- Location of Langui in the Canas province
- Country: Peru
- Region: Cusco
- Province: Canas
- Capital: Langui

Government
- • Mayor: Dimas Braulio Esquivel Caballero (2007)

Area
- • Total: 187.1 km^{2} (72.2 sq mi)
- Elevation: 3,969 m (13,022 ft)

Population (2005 census)
- • Total: 3,032
- • Density: 16.21/km^{2} (41.97/sq mi)
- Time zone: UTC-5 (PET)
- UBIGEO: 080504

= Langui District =

Langui District is one of eight districts in the Canas Province in Peru.
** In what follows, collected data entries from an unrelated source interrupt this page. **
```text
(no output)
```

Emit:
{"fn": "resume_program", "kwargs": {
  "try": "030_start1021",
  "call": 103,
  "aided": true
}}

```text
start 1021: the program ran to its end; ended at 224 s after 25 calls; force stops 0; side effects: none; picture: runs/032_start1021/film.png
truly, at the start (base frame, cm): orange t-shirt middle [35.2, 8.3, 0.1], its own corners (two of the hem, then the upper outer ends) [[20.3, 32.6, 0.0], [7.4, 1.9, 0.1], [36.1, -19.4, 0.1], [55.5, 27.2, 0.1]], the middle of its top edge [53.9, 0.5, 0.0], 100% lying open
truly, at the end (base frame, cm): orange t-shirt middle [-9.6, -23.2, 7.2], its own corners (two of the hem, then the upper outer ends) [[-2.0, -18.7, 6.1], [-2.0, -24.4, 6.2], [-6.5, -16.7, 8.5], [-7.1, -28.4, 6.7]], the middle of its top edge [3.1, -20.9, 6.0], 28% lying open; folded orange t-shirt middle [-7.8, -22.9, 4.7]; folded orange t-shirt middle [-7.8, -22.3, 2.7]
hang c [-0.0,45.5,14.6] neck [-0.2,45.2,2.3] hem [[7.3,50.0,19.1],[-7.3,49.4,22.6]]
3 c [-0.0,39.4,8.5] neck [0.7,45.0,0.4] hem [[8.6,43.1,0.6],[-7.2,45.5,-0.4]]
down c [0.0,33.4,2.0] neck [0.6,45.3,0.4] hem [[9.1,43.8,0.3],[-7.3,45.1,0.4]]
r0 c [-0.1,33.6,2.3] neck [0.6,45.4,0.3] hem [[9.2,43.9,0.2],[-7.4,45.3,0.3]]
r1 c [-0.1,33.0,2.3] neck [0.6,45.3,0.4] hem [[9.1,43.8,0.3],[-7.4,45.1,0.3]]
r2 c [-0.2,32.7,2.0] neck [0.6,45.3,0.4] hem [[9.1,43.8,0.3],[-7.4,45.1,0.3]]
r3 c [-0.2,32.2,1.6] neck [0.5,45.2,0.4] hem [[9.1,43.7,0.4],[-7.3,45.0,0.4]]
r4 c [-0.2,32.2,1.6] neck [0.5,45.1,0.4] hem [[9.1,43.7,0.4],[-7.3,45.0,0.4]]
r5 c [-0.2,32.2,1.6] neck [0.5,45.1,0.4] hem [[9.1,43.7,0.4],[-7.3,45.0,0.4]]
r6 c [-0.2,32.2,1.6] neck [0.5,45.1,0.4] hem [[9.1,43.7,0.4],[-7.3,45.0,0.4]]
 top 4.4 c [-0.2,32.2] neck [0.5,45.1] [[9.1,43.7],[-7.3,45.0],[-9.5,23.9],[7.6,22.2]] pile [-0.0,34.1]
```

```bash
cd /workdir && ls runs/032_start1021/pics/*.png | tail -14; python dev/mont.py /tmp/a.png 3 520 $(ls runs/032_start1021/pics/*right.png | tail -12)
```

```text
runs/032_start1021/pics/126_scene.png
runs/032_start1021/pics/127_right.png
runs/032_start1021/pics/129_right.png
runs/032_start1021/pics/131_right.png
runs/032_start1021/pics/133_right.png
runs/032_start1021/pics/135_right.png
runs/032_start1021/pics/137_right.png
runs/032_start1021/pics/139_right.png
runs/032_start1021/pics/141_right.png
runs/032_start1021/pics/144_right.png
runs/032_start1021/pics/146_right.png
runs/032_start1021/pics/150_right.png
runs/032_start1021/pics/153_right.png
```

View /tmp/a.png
Its seat is the village of Langui.

== Geography ==
One of the highest peaks of the district is Yana Urqu at approximately 4800 m. Other mountains are listed below:

- Anta Qalla
- Ch'uwaña
- Llallawi
- Lluqu
- Palumani
- Pirwa
- Sawil Chunta
- Yawri Kunka

== Ethnic groups ==
The people in the district are mainly indigenous citizens of Quechua descent. Quechua is the language which the majority of the population (82.83%) learnt to speak in childhood, 16.81% of the residents started speaking using the Spanish language (2007 Peru Census).